He looked puzzled. Enjoying the awkward moment I persisted: “Afternoon Judge”. He was not a Judge then, but in my mind he was a Judge. Once Judge, always a Judge. He chuckled and responded “Key, call me George”.
He was humble to a fault. Bizos was one of those rare combinations - a confluence of humility, humanity and brilliance. His modesty was disarming – a rare quality for members of the legal profession known to throw their weight around – needlessly so! Bizos was always polite and never extraneous.
I last met him in 2015 at a meeting organised by the International Commission of Jurists (ICJ) in Johannesburg to celebrate the release from prison of my dear friend, a Swaziland (now eSwatini) human rights campaigner, Thulani Maseko.
Arnold Tsunga, that indefatigable defender of human rights had made it possible for the meeting to take place, as he always does, so that proper lessons could be drawn.
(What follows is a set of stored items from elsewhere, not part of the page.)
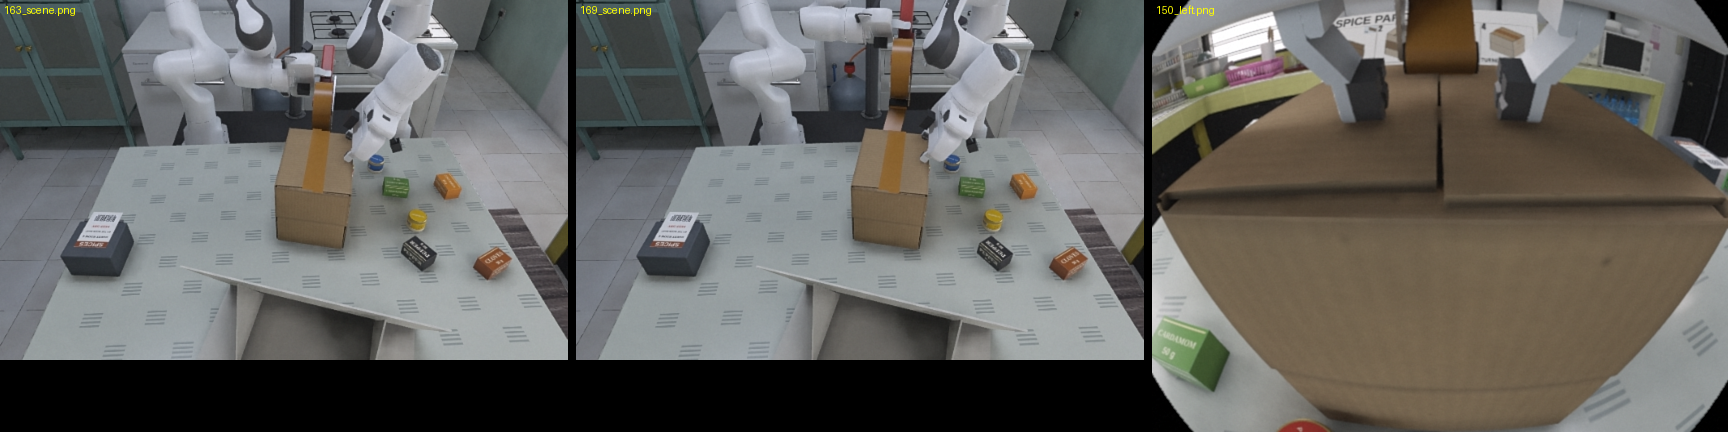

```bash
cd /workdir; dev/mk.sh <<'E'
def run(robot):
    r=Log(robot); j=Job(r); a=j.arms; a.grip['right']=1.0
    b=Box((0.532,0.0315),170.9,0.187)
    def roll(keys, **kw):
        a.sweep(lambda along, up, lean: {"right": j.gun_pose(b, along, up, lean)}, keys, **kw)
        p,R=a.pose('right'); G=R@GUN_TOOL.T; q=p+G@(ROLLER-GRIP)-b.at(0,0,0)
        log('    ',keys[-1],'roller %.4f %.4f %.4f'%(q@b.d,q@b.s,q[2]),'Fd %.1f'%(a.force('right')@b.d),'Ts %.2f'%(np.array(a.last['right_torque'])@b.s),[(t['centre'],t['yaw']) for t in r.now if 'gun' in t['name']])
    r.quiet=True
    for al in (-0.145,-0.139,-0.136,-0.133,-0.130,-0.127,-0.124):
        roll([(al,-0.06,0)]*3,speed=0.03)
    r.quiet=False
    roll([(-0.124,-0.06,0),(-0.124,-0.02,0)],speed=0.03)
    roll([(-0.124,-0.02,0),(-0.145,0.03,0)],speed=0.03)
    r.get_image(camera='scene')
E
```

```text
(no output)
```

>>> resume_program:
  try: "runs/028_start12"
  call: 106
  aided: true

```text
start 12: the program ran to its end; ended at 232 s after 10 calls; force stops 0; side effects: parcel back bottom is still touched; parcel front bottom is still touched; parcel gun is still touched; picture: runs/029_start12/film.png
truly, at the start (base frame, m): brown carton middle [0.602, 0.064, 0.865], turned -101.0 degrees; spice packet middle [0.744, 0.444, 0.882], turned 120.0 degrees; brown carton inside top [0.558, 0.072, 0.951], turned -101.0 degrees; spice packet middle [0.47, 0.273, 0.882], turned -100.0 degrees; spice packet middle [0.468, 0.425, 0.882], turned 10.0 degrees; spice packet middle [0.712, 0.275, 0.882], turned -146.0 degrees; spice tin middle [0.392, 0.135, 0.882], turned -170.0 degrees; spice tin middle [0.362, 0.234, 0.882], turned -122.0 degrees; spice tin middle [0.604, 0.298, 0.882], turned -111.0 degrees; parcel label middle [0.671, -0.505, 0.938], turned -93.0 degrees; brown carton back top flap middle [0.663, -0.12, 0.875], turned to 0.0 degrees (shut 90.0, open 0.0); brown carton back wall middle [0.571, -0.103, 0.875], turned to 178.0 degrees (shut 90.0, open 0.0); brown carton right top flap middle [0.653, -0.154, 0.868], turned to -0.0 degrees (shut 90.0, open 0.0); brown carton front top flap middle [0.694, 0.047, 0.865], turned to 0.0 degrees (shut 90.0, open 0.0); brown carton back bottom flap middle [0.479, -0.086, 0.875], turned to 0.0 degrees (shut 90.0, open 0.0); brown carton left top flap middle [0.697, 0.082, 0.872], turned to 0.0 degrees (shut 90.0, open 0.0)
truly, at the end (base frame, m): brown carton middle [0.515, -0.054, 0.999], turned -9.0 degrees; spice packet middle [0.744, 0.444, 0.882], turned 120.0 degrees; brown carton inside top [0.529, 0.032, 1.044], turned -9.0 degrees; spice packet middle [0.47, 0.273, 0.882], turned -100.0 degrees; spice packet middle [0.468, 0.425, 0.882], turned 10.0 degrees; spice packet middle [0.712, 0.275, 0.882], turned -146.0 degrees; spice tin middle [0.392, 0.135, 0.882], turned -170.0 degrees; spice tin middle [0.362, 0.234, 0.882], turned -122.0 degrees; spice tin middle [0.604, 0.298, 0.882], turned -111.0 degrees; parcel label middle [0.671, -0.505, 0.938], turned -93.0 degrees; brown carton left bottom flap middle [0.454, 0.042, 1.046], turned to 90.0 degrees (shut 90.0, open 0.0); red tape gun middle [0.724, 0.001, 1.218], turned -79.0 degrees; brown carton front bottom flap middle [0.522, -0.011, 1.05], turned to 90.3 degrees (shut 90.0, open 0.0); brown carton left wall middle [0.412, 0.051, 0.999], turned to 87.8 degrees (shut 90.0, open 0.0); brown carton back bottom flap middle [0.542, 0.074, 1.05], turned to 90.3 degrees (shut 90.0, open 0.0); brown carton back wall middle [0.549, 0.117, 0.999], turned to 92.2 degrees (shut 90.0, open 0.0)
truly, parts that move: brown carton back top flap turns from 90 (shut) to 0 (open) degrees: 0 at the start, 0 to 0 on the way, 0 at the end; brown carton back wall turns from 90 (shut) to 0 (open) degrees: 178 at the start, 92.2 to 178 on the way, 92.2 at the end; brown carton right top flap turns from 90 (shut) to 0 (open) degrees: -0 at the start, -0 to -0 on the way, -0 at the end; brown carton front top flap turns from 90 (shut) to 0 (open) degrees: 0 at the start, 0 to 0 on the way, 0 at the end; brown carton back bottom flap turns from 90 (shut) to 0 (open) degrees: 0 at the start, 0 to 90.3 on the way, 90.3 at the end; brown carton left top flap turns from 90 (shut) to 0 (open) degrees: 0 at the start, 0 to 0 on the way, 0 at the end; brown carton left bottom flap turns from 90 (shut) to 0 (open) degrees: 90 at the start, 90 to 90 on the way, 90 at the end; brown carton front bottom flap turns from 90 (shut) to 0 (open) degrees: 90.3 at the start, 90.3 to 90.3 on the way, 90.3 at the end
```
Maseko was a victim of a judicial officer who was drunk on power and found himself languishing in prison for no reason. The Swazi Constitution and Judges failed him in different ways. A chapter for another day!
At this meeting Bizos took me aside, and his voice almost failing, but with deep concern showing all over his face, asked me: “what is the state of jurisprudence now in Botswana? Is there still reluctance to use the Constitution by the Judges?’’ He was referring to what I once called, in an unguarded moment, in one of my judgments, constitutional phobia.
In the minds of many traditional Courts whenever there is a dispute before court such must not be resolved by invoking the Constitution if there are other grounds that can be utilised.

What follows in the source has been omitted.